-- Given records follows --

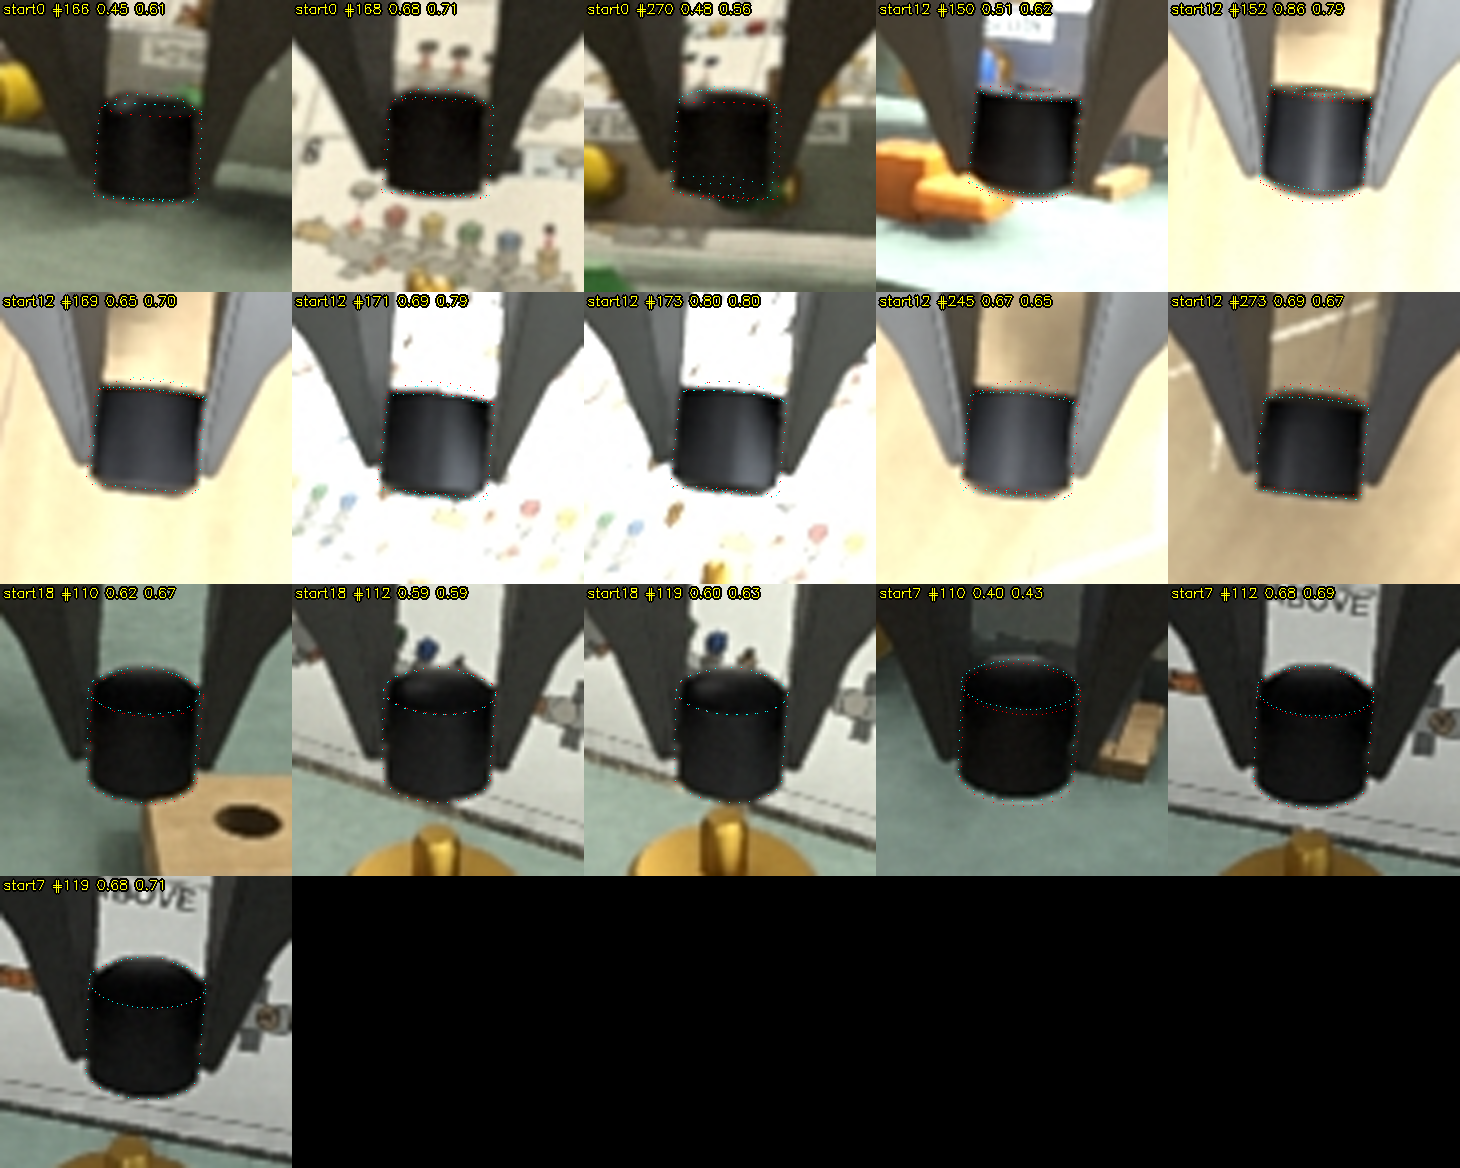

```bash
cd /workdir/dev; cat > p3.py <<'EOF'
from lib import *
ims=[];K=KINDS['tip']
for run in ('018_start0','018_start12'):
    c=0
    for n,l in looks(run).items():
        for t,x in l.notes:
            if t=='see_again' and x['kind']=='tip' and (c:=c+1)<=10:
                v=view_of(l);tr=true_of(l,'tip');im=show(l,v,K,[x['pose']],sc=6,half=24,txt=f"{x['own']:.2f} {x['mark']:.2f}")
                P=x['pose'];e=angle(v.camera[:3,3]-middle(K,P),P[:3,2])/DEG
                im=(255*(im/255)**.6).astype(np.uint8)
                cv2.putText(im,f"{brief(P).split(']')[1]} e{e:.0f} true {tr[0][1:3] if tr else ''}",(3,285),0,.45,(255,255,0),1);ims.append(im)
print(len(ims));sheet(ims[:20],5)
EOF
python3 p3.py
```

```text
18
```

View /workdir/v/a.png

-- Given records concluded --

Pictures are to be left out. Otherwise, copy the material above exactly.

```bash
cd /workdir/dev; cat > p3.py <<'EOF'
from lib import *
ims=[];K=KINDS['tip']
for run in ('018_start0','018_start12'):
    c=0
    for n,l in looks(run).items():
        for t,x in l.notes:
            if t=='see_again' and x['kind']=='tip' and (c:=c+1)<=10:
                v=view_of(l);tr=true_of(l,'tip');im=show(l,v,K,[x['pose']],sc=6,half=24,txt=f"{x['own']:.2f} {x['mark']:.2f}")
                P=x['pose'];e=angle(v.camera[:3,3]-middle(K,P),P[:3,2])/DEG
                im=(255*(im/255)**.6).astype(np.uint8)
                cv2.putText(im,f"{brief(P).split(']')[1]} e{e:.0f} true {tr[0][1:3] if tr else ''}",(3,285),0,.45,(255,255,0),1);ims.append(im)
print(len(ims));sheet(ims[:20],5)
EOF
python3 p3.py
```

```text
18
```

View /workdir/v/a.png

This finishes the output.